The guidelines in Maharashtra for premature release of lifers have seen a sharp increase in the years of imprisonment required to evaluate whether a convict has reformed. The first circular issued in 1978 after the introduction of Section 433A prescribed periods ranging from 16 years to 24 years, depending on the crime. The next circular in 1992 sharply raised this to a range from 22 years to 30 years. In 2010, a circular raised the upper end of the range, in cases under special ‘stringent’ laws, to 60 years.

Such steady and steep increases in the prison periods reflect the deepening distrust of the government in the very possibility of reform; its obverse is the vanishing hope of the prisoner in the likelihood of rehabilitation.
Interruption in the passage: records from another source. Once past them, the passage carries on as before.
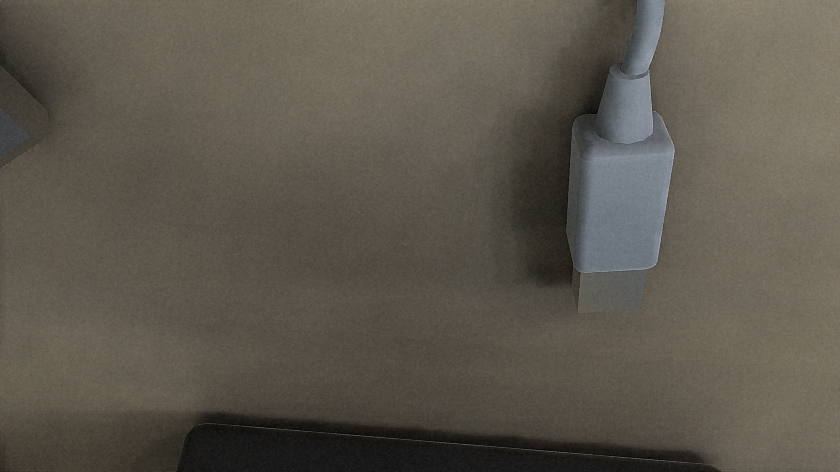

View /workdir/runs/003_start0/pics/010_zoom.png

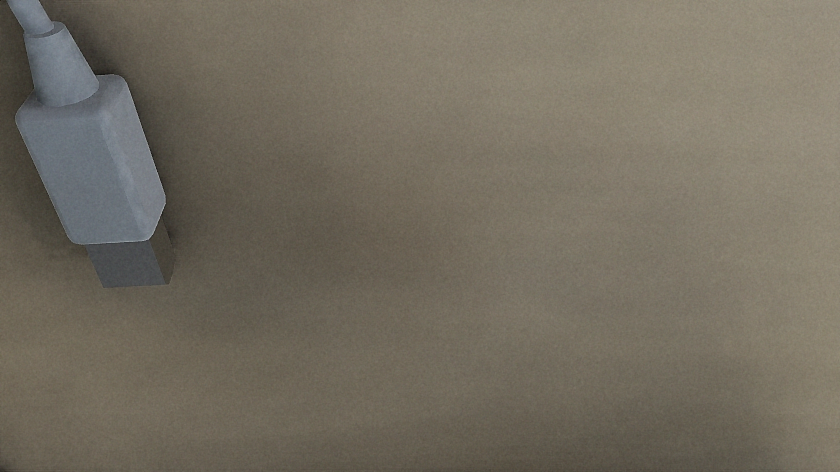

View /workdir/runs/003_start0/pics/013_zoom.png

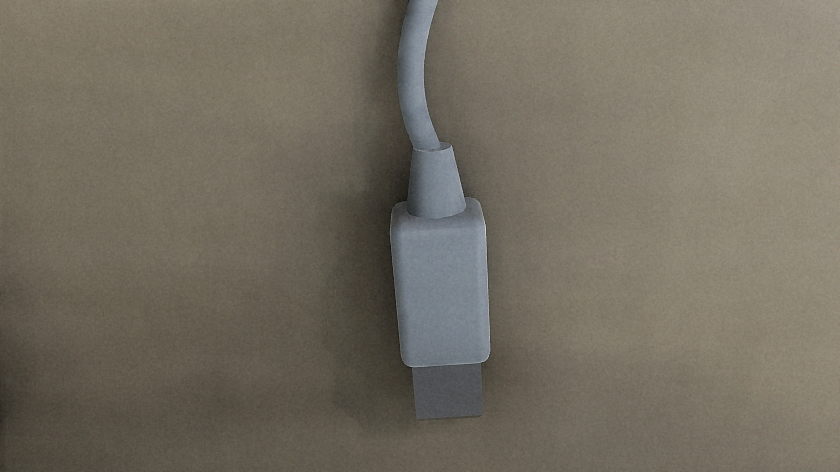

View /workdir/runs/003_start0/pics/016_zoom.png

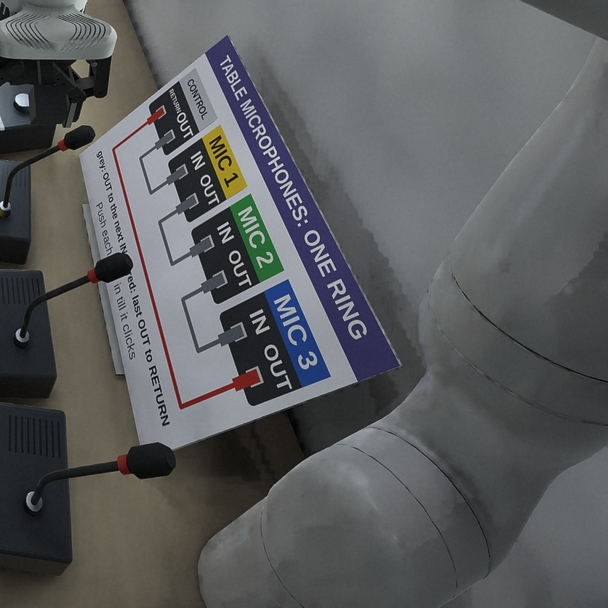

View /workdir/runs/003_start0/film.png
(Representative image) Mumbai’s Byculla jail women prisons launched major protests against cruelty and inhuman conditions in jail, in June 2017. Source: The Wire

The background to this is the attitude of most politicians and large sections of the media which project harsher retribution as a quick-fix answer to any crime.

When a celebrity like Sanjay Dutt or Salman Khan is convicted, the focus of media discussion is on the need for greater punishment. Politicians promise harsher punishments, even for juveniles, every time there is a mass upheaval against a horrendous crime. The recent Ordinance prescribing death sentence for child rape is an example of this type. This is despite there being ample proof that there is hardly any deterrent effect of increasing the punishment.

Courts too have been increasingly playing to this rabid gallery by developing a theory of collective conscience, which often means sentencing by media. Along with an increase in death sentences, the courts have, where the death sentence is removed, increasingly ordered imprisonment for the whole natural life. This practice denies any possibility of reformation and has been called a ‘hidden death penalty‘.

After a long gap of Presidents who were reluctant to reject mercy petitions of convicts on death row, the last President rejected a total of thirty mercy petitions. President Ramnath Kovind has already rejected the first mercy petition of a death row prisoner that came before him.

Ramchandra Singh is however not around to see this. He died on 2nd March, 2018.

Illustrations: Arun Ferreira

Vernon Gonsalves is a political activist. Arun Ferreira is a political activist and a lawyer. Both of them have worked for prison reforms.